Line Speed Ruling is Another Reminder of the Supply Chain’s Fragility

“Let’s hope that USDA has an alternate plan,” says Ohio farmer and chairman of rural Voices USA Chris Gibbs during AgriTalk’s Friday Free-for-all discussion on the recent pork plant line speed ruling.

Pork packing plant FSIS USDA
Pork packing plant FSIS USDA
(USDA FSIS)

“Let’s hope that USDA has an alternate plan,” says Ohio farmer and chairman of rural Voices USA Chris Gibbs during AgriTalk’s Friday Free-for-all discussion on the recent pork plant line speed ruling.

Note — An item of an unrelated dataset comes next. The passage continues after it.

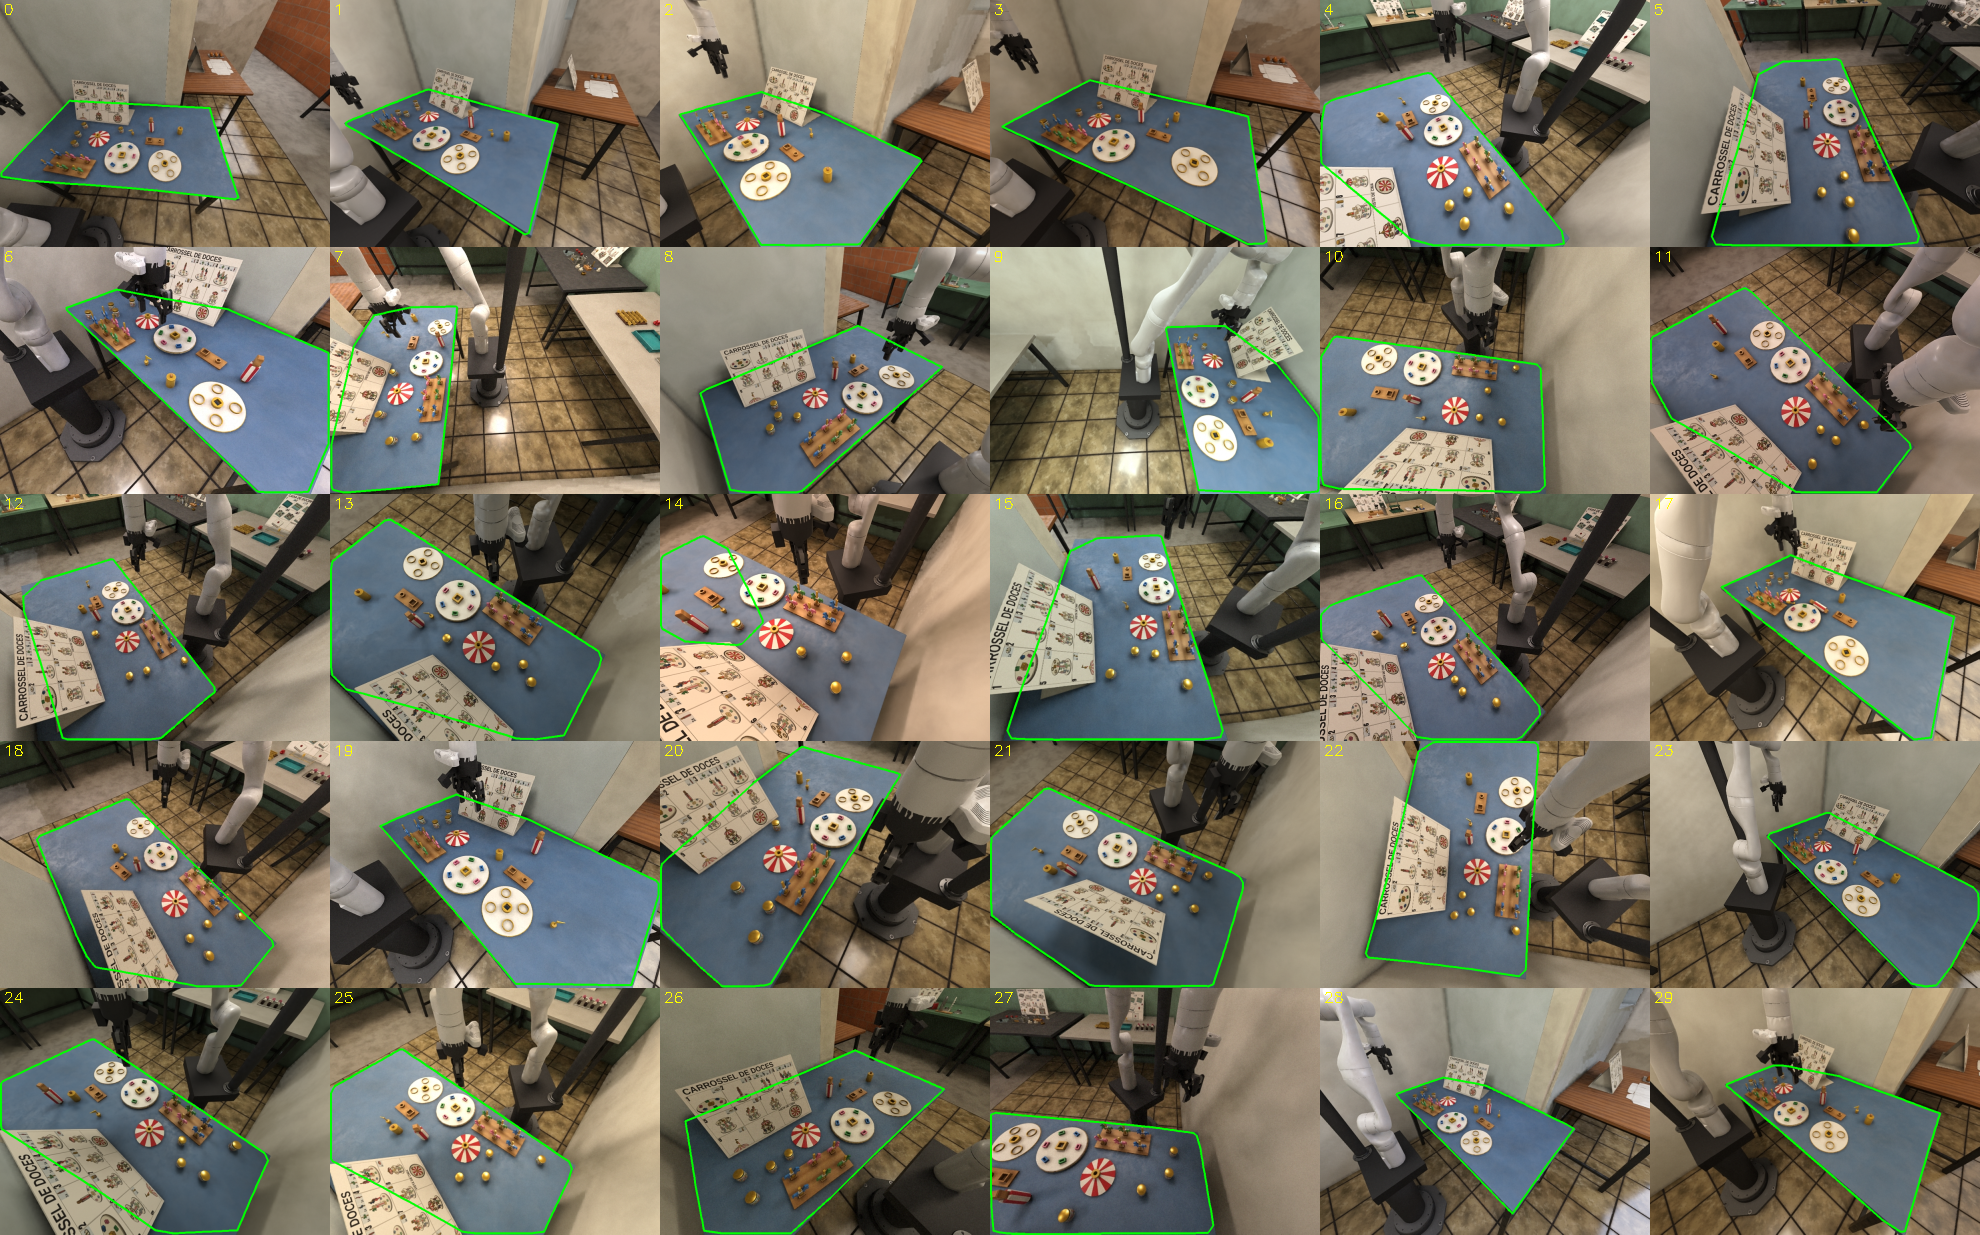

Gibbs, along with Pro Farmer policy analyst Jim Wiesemeyer, RealAgriculture’s Shaun Haney and AgriTalk host Chip Flory, discussed USDA’s decision not to seek to overturn a court ruling ordering pork packing plants to operate at slower line speeds.

“It’s the Democratic party’s belief that they don’t want faster line speeds, but it’s going to have an impact on processing runs,” Wiesemeyer said.

Iowa State University Economist Dermot Hayes conservatively estimates that the court ruling will cause a reduction in federal pork harvest capacity of 2.5%. Specific regions will experience significantly higher reduction in capacity. Producers surrounding the six NSIS plants operating at line speeds of above 1,106 hogs will be most negatively impacted. The NSIS plants will suffer from capacity reductions of 20% to 25%, the National Pork Producers Council (NPPC) shared in a statement on Thursday.

“This is really a bipolar argument here,” Gibbs said. “Because if we move over real quickly to the beef industry, one of the reasons we have these this dichotomy in margins between the feeder and the packer is because of lower output of the packer. They were slow during COVID, etc. Then we come around, and we want to do the same thing to swine processors, maybe to a smaller degree, but we want to slow that down.”

The result is going be a higher cost to the consumer, Gibbs added.

Wiesemeyer noted that packers don’t raise their bids because they can’t get the workers and they can’t get the production.

“This just proves, once again, of the fragility of our food supply chain. I hope in these hearings, that we talk about the fragility of our supply chain and if the consumer and everyone is willing to expand capacity, because capacity costs money,” Gibbs said. “The reason we have this very efficient system is because it’s profitable, it’s efficient, all the trains run on time. It’s like an assembly line, a white car comes down and a white door comes alongside.”

There is another side to this story, Wiesemeyer added, that gets into worker safety.

“We need Vilsack on the line to say why they did what they did, why they’re not appealing,” Wiesemeyer said. “I do think we ought to err on both sides on this one.”

Flory argued that when you look at the safety records of the plants that were operating, or are operating with the faster line speeds, worker safety has not been an issue.

“The ruling was not made due to evidence of a threat to worker safety – of which there is none,” NPPC said in a statement. “The origins of the increased line speeds allowed under the New Swine Inspection System (NSIS) are found in rulemaking progressing through the Clinton, Obama and Trump administrations. The rule, formulated at the staff level, has no partisan history and its legal challenge was based on an alleged omission violating the Administrative Procedures Act.”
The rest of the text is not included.